FEBRUARY 23, 2009--Motek Medical's (Amsterdam, The Netherlands) presentation on its Human Body Model (HBM) digital imaging system has won the Whitaker-Allan Innovation award during the 10th International Symposium of the Technical Section on 3D Analysis of Human Movement of the International Society of Biomechanics (3DMA). The system enables real-time viewing of muscle movement within the human body, using infrared (IR) strobe lights and eight cameras to track muscle movement in patients while they wear reflective suits during exercise. The system aims to help medical professionals more accurately and quickly diagnose disorders, and shorten recovery time for accident and stroke victims.
"Forces are invisible by nature, we can normally only see the results of applied forces on the surrounding world.

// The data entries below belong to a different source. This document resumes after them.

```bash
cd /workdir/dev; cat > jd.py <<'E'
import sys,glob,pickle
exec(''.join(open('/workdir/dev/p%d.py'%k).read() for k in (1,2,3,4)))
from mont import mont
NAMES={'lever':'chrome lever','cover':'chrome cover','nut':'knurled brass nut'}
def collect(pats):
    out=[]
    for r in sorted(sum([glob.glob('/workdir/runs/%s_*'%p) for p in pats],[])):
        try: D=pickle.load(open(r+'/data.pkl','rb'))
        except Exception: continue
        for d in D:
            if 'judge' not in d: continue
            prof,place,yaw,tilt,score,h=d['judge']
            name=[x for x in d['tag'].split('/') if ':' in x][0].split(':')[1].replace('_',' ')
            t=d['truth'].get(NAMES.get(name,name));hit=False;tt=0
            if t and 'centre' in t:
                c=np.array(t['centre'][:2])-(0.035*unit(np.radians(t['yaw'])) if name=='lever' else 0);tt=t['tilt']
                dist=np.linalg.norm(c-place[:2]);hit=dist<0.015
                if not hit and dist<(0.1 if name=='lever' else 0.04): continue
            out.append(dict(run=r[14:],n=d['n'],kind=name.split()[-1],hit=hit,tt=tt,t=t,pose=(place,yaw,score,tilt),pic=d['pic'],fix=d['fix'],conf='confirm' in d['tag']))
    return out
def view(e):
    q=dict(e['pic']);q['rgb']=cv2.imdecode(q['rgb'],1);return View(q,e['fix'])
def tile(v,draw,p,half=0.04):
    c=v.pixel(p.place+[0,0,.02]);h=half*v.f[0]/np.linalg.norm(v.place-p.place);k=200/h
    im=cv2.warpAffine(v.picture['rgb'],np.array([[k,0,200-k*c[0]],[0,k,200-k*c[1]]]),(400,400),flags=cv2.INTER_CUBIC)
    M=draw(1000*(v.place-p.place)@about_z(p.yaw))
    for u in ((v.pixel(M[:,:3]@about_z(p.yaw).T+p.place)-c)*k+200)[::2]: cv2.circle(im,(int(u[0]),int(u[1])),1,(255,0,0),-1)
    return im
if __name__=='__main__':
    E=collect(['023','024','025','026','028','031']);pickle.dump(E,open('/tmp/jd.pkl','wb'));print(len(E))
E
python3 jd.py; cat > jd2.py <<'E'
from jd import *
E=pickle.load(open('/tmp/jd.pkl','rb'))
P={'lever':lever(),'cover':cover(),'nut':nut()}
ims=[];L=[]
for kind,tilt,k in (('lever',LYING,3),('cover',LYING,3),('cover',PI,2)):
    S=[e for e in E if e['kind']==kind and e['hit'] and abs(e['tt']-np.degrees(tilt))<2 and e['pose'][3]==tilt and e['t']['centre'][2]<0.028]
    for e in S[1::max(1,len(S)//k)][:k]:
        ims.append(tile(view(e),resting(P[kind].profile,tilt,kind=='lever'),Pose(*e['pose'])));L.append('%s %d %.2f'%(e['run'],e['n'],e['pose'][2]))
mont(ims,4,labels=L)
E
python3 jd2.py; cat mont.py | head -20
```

HBM makes it possible to view the generated muscle forces in the human body in real-time, in a way that makes clear the force transference in the human musculoskeletal system," according to Motek. To achieve this, Motek says it uses fast and accurate real time motion capture data processing into an IK (inverse kinematics) skeletal layer containing joint positions and orientations, another process deriving accelerations and velocities, a further process deriving forward and inverse dynamics in real time, and a final process converting the result streams into 3D visualizations of color and form changes in a 3D accurate human body muscle model.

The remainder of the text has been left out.